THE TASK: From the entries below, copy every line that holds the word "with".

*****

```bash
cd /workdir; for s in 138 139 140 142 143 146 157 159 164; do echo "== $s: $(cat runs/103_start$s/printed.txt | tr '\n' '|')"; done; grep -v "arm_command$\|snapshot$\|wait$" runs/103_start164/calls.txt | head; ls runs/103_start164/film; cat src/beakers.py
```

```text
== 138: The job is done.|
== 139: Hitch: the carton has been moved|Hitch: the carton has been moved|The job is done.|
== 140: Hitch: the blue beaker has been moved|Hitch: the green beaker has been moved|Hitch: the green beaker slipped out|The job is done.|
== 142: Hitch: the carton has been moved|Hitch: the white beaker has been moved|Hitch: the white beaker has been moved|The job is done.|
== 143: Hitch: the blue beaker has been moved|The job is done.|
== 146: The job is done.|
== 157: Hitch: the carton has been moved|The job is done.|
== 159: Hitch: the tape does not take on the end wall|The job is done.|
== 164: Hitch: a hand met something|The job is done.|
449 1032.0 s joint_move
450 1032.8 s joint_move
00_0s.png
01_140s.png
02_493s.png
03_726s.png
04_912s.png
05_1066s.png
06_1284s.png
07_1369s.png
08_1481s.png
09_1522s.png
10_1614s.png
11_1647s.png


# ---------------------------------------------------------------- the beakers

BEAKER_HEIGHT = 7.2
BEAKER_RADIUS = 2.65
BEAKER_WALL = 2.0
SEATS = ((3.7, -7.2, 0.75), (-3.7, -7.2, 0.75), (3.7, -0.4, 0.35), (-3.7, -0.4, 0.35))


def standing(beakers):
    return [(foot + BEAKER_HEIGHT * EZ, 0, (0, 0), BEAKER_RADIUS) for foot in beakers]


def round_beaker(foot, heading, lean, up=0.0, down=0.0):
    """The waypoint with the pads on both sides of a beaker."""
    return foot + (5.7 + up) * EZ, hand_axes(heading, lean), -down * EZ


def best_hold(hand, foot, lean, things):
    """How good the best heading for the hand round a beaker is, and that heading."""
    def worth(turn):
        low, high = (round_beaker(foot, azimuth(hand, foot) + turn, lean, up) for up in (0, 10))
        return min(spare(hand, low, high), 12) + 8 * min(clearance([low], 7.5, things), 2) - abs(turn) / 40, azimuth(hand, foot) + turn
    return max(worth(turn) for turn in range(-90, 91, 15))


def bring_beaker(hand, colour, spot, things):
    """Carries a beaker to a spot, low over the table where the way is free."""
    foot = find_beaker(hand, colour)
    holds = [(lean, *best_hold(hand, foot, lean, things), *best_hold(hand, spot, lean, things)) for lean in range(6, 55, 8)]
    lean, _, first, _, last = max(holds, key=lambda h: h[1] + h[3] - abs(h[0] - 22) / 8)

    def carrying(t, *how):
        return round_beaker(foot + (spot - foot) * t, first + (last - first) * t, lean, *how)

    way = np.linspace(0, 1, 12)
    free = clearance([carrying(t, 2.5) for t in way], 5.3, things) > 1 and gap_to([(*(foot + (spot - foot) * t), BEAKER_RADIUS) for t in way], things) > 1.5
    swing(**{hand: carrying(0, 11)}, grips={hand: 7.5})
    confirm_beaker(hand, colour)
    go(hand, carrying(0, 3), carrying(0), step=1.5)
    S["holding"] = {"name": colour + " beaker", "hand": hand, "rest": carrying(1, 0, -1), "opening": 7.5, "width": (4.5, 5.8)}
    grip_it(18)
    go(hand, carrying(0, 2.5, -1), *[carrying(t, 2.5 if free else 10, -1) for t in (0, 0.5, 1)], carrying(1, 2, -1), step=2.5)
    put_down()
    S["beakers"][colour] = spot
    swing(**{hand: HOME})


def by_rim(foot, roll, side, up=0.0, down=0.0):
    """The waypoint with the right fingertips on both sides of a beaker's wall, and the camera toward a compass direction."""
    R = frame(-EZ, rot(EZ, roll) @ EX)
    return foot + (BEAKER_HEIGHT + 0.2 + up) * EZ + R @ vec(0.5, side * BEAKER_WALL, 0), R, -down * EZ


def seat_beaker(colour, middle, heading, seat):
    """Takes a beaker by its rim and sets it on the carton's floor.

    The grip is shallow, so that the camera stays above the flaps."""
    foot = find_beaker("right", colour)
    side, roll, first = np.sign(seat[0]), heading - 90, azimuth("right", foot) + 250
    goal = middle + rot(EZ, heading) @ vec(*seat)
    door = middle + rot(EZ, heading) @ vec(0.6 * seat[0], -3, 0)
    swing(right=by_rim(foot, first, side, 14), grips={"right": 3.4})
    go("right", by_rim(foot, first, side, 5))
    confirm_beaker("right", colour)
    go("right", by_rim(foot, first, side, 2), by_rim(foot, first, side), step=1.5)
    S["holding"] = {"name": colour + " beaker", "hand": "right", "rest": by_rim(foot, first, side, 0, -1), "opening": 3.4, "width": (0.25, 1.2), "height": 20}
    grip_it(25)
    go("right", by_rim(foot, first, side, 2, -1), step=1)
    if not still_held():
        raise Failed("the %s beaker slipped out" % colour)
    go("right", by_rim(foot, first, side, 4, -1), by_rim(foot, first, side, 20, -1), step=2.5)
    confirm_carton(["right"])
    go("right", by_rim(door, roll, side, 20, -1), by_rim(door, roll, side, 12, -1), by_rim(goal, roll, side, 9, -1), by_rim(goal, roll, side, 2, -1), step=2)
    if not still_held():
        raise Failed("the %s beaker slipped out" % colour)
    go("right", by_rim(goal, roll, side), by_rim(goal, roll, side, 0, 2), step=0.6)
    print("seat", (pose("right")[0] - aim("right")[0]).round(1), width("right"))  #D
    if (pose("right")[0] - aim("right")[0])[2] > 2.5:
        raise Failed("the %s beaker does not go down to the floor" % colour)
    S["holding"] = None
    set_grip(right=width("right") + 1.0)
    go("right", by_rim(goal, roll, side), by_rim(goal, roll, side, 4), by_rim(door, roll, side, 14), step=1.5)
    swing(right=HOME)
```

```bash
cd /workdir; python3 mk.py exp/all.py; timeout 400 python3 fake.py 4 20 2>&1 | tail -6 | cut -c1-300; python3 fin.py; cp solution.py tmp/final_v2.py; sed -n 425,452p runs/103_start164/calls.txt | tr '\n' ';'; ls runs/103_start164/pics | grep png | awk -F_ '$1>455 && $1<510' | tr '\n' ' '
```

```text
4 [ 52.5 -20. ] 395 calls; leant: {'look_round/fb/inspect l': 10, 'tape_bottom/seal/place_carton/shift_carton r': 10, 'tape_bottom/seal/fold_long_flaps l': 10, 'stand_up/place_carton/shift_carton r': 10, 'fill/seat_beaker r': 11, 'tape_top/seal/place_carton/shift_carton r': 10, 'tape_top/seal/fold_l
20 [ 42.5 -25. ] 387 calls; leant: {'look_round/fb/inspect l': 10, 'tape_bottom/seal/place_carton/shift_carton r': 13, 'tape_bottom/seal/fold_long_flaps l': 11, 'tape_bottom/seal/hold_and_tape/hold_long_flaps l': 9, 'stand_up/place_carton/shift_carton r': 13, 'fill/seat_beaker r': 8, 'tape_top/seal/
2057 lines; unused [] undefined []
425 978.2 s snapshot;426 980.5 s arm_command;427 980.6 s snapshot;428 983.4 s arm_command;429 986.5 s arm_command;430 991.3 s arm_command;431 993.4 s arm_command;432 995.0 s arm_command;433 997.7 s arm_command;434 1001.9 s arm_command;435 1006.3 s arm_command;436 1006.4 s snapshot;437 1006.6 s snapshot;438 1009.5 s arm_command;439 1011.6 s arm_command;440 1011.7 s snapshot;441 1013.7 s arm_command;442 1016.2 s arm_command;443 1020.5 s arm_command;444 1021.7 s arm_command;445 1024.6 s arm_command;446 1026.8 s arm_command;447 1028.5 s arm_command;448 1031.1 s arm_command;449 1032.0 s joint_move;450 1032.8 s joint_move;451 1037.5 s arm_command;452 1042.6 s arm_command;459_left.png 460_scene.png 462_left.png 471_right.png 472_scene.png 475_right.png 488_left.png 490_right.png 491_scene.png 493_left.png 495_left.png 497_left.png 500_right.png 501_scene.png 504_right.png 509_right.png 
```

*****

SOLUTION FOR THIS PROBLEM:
    """The waypoint with the pads on both sides of a beaker."""
    """The waypoint with the right fingertips on both sides of a beaker's wall, and the camera toward a compass direction."""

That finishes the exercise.